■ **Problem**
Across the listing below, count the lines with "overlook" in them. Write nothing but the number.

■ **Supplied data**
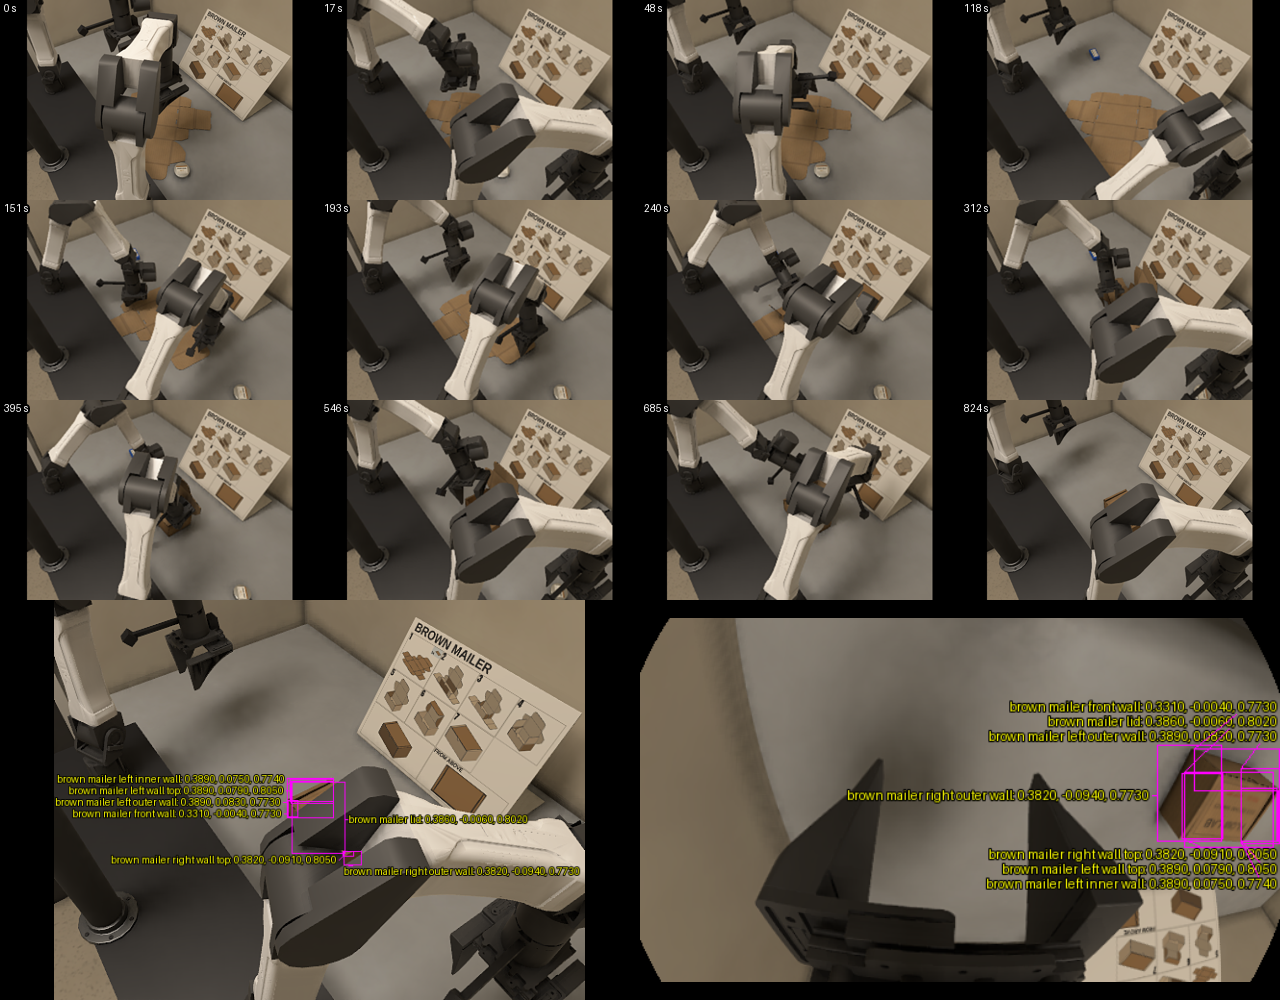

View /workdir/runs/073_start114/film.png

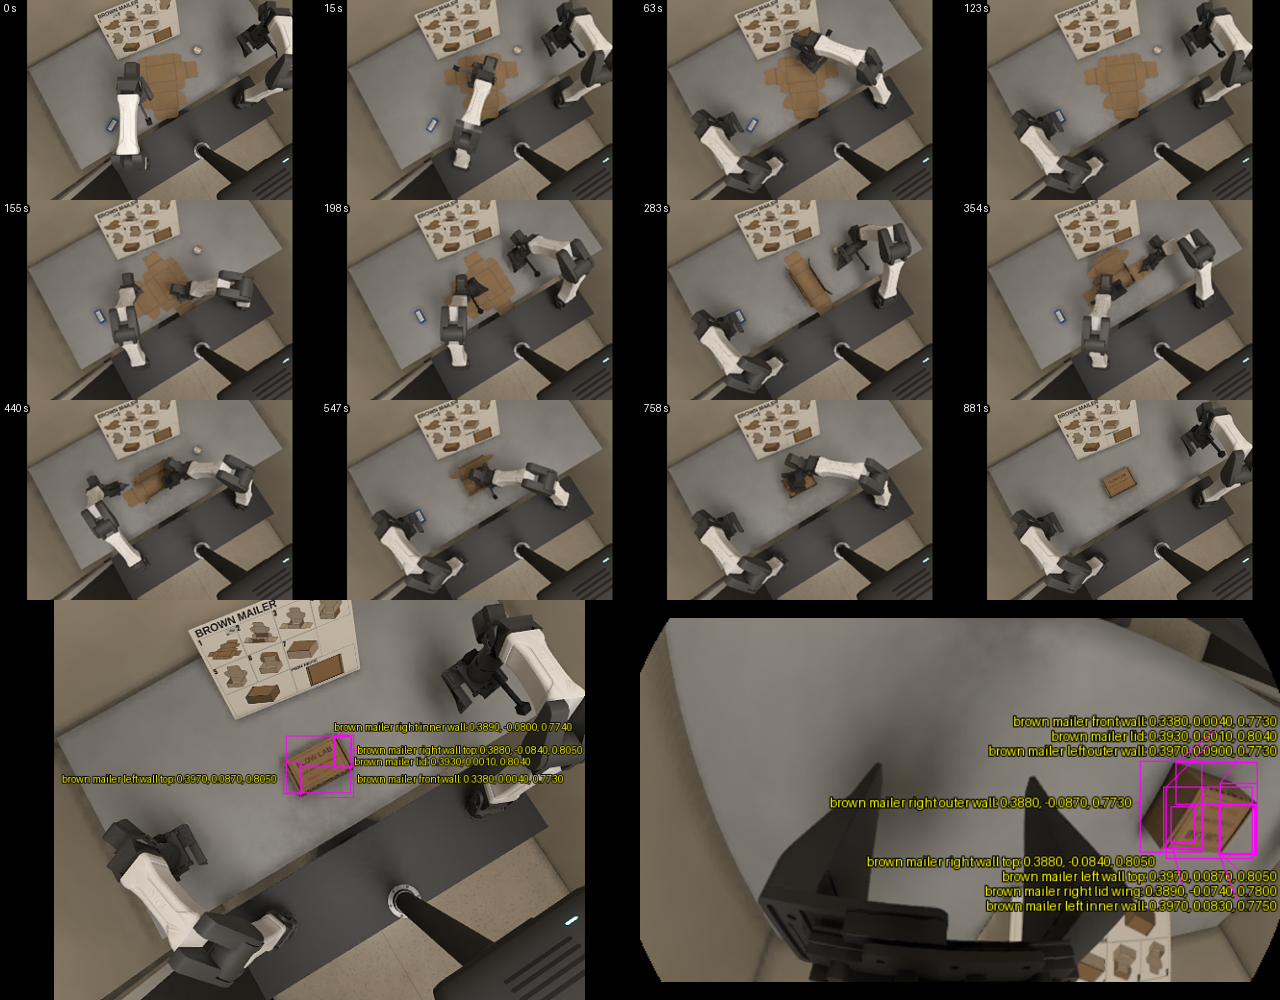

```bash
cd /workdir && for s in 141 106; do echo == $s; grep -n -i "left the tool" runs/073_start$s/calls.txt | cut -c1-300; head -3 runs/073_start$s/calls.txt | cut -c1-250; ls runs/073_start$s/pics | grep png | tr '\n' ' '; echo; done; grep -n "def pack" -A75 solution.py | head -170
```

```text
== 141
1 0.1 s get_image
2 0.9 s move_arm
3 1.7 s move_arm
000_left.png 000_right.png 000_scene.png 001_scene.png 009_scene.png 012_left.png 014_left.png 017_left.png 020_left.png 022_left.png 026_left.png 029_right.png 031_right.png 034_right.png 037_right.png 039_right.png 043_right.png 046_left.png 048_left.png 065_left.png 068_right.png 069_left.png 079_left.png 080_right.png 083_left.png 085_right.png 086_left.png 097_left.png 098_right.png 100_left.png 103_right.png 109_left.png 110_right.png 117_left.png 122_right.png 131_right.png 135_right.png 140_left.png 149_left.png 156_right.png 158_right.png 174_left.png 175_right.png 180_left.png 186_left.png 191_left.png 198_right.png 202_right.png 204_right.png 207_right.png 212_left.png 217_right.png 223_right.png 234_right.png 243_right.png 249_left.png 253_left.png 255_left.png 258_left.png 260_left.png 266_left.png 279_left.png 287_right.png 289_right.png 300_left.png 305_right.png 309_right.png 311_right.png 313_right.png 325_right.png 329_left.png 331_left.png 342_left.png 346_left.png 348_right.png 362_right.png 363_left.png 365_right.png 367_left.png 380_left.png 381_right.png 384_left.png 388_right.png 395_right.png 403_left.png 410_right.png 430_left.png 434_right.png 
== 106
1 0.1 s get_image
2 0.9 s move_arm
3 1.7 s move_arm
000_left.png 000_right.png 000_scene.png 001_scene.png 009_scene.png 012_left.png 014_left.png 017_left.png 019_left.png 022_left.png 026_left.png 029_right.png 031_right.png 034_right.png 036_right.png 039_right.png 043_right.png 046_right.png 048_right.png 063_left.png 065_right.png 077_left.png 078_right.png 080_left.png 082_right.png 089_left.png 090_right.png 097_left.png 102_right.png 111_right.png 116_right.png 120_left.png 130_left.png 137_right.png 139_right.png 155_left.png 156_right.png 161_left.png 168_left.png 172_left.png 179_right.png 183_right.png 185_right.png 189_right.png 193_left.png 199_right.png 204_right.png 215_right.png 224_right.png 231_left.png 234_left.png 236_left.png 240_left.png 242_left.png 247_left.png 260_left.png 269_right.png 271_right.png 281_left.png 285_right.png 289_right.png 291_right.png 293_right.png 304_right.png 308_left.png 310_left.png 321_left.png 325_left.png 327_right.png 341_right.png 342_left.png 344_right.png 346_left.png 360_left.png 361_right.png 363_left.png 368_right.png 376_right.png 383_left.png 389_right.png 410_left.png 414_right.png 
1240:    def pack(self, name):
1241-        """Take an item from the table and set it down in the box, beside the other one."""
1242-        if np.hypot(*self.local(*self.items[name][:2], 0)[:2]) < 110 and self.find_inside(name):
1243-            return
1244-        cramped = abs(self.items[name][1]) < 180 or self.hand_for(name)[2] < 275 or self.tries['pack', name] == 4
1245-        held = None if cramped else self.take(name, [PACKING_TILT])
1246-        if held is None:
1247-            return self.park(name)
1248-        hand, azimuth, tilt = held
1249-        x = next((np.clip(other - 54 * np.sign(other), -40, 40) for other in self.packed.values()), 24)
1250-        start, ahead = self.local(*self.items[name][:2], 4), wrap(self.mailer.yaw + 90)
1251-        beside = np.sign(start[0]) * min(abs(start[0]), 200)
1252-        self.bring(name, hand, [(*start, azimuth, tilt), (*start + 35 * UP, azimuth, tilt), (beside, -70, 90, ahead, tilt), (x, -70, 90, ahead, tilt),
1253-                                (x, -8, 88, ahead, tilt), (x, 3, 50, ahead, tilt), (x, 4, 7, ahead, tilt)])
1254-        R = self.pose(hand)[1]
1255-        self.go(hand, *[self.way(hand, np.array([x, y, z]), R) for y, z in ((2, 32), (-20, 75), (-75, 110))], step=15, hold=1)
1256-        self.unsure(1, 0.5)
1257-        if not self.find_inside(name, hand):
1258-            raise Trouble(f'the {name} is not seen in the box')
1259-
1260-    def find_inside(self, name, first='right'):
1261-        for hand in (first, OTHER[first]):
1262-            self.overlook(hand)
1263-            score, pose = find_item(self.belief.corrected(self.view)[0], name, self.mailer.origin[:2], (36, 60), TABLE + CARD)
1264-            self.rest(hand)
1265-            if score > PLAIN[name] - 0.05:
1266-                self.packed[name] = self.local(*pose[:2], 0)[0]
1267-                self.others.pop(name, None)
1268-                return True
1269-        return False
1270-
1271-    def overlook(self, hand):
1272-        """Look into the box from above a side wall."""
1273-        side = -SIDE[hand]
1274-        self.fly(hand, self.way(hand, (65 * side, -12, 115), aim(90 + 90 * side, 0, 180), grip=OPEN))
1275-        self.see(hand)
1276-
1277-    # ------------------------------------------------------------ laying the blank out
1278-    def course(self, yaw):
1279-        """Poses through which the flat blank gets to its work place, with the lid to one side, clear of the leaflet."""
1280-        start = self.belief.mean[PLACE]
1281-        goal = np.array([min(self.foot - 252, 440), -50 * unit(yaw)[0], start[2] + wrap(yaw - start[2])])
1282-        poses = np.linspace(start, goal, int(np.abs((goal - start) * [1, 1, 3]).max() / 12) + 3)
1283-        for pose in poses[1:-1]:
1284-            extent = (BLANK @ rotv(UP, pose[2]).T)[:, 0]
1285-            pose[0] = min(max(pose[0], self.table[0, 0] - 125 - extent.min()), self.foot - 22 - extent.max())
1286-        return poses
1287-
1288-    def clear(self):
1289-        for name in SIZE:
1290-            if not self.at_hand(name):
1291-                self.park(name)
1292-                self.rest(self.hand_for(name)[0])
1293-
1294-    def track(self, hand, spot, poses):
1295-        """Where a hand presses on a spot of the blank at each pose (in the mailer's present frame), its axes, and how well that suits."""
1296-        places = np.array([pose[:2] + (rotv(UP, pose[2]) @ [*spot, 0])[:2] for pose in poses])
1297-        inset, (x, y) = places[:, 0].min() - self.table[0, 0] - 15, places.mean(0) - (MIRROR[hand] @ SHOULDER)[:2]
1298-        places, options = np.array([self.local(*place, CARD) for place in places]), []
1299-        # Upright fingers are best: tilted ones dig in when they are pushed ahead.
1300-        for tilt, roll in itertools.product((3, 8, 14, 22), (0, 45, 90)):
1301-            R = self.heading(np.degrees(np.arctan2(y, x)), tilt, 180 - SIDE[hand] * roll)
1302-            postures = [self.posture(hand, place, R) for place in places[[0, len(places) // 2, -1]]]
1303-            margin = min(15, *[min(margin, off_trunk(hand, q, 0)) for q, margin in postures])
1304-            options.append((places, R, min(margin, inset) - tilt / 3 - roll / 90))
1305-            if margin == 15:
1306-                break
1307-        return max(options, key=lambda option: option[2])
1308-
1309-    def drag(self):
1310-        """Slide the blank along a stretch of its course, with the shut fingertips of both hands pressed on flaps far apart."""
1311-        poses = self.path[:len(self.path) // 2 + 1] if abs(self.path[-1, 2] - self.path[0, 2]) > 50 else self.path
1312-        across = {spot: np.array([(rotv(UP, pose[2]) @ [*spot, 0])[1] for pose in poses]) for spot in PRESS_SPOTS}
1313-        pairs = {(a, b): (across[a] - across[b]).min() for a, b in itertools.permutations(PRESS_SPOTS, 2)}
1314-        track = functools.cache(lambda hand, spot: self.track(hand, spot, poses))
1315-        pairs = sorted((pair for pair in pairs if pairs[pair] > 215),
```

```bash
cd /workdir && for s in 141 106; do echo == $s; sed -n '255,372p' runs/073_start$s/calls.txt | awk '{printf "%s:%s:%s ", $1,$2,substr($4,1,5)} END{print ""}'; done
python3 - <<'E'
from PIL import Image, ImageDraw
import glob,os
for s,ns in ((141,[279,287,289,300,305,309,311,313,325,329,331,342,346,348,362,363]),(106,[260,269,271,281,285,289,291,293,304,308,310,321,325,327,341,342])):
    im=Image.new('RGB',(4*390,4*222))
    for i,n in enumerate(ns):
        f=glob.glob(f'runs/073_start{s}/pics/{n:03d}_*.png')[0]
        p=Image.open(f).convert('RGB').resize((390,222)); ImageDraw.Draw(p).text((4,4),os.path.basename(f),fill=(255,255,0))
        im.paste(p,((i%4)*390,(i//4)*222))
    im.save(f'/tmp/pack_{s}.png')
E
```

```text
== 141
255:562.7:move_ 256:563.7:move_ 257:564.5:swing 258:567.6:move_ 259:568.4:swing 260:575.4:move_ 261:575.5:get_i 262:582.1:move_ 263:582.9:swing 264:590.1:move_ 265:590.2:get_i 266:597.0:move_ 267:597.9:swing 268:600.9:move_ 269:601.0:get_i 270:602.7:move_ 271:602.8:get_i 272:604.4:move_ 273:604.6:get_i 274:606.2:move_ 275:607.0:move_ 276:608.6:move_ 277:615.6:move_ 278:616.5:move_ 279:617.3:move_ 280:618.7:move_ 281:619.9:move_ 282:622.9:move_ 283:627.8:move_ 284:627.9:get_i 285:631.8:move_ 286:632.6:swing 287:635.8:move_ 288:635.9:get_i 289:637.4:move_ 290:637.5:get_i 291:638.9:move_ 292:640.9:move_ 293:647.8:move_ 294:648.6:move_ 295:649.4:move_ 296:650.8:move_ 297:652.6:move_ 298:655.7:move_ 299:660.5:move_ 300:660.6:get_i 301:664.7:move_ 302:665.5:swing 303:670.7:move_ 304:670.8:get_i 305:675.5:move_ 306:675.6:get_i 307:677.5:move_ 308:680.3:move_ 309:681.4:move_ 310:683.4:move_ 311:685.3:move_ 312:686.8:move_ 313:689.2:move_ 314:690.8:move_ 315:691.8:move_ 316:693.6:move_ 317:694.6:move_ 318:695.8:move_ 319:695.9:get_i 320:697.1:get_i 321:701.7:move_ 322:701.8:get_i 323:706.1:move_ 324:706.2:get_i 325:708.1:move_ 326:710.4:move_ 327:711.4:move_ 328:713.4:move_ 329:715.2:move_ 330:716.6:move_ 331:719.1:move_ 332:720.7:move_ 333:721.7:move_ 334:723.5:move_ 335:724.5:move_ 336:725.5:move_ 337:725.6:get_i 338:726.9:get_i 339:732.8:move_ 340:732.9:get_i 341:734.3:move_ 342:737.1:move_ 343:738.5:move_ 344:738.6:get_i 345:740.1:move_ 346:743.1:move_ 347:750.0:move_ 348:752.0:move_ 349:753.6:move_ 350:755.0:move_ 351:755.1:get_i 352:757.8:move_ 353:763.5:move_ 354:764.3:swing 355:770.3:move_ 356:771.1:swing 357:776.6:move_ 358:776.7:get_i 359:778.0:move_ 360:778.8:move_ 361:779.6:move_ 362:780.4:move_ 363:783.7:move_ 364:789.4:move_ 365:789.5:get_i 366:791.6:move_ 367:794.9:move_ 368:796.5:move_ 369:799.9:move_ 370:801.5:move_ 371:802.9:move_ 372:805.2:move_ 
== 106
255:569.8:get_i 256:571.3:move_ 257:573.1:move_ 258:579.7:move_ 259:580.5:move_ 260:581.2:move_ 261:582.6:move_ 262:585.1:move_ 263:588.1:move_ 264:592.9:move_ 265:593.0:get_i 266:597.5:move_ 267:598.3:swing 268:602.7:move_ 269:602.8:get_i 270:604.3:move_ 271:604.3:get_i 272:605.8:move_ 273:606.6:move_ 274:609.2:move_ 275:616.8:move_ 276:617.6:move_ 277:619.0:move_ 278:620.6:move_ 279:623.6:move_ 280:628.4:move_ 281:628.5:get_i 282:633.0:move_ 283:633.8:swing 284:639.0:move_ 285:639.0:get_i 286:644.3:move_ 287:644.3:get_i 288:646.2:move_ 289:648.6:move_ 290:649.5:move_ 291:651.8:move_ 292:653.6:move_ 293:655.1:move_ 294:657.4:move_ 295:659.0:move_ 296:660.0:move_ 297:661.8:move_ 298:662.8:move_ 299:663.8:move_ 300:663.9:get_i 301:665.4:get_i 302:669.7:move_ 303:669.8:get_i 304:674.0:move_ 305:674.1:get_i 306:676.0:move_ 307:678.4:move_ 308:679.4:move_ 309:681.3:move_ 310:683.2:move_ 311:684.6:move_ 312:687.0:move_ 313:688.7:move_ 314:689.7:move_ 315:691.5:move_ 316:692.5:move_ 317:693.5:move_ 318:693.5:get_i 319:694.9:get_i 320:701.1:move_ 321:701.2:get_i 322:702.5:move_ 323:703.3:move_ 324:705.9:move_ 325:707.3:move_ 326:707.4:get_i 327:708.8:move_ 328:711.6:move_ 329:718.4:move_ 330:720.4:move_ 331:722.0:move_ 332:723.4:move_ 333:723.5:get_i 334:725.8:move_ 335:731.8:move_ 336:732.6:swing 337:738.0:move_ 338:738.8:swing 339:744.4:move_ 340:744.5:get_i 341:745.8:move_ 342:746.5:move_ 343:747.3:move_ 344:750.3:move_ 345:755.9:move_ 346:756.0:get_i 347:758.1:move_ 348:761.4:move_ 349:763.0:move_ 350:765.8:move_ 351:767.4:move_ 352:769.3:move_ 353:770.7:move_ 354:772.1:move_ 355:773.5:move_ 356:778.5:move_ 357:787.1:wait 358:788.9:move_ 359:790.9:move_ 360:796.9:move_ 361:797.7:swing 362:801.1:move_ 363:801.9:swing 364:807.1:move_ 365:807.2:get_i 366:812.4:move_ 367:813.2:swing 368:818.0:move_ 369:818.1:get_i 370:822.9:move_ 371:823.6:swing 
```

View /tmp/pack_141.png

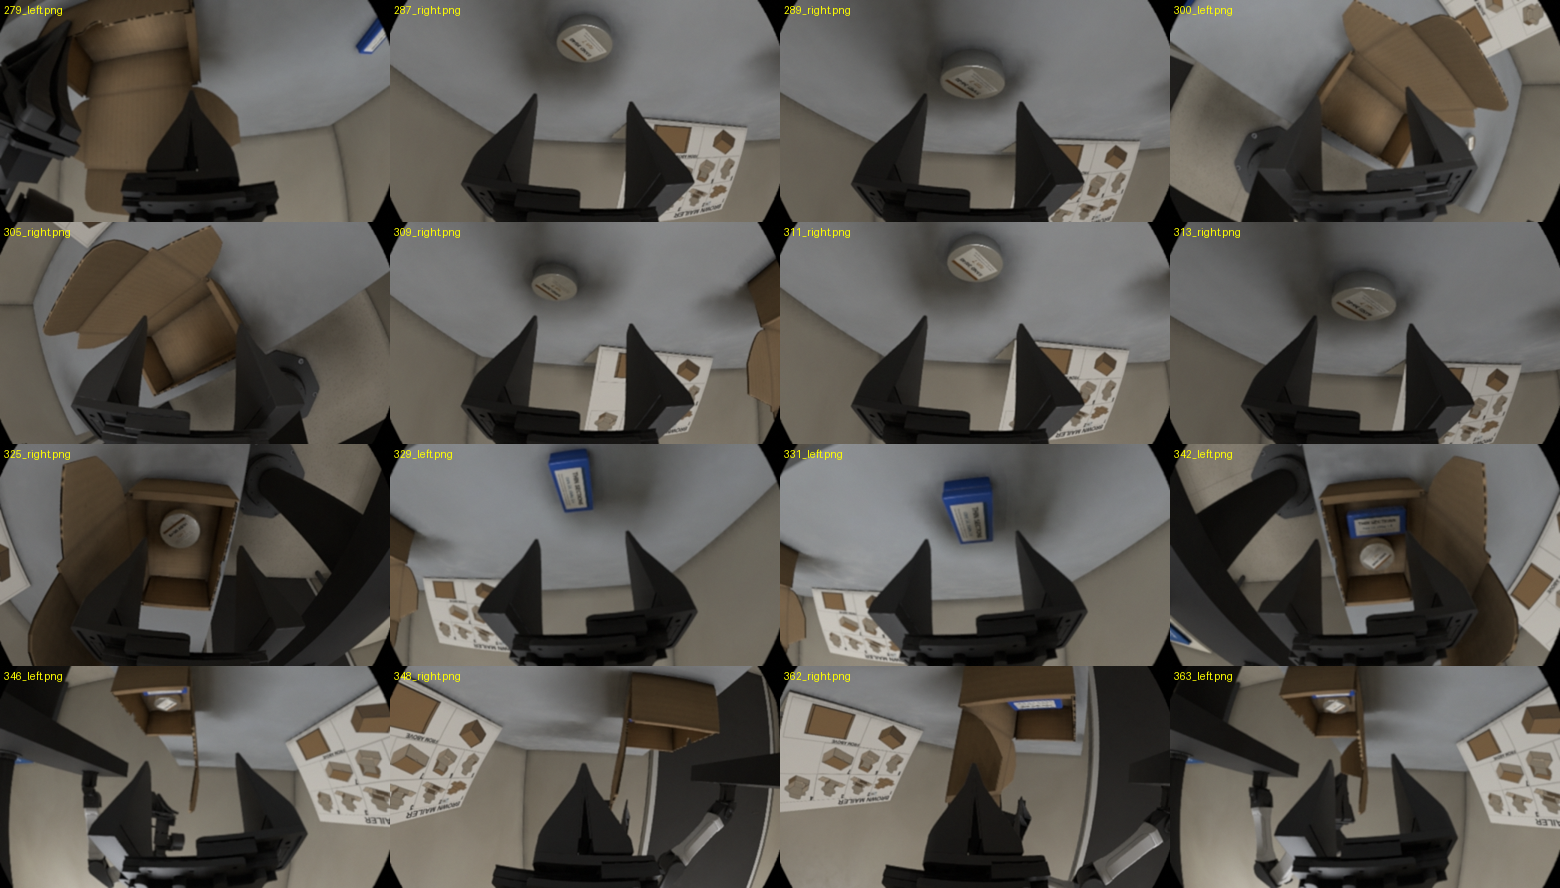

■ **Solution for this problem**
2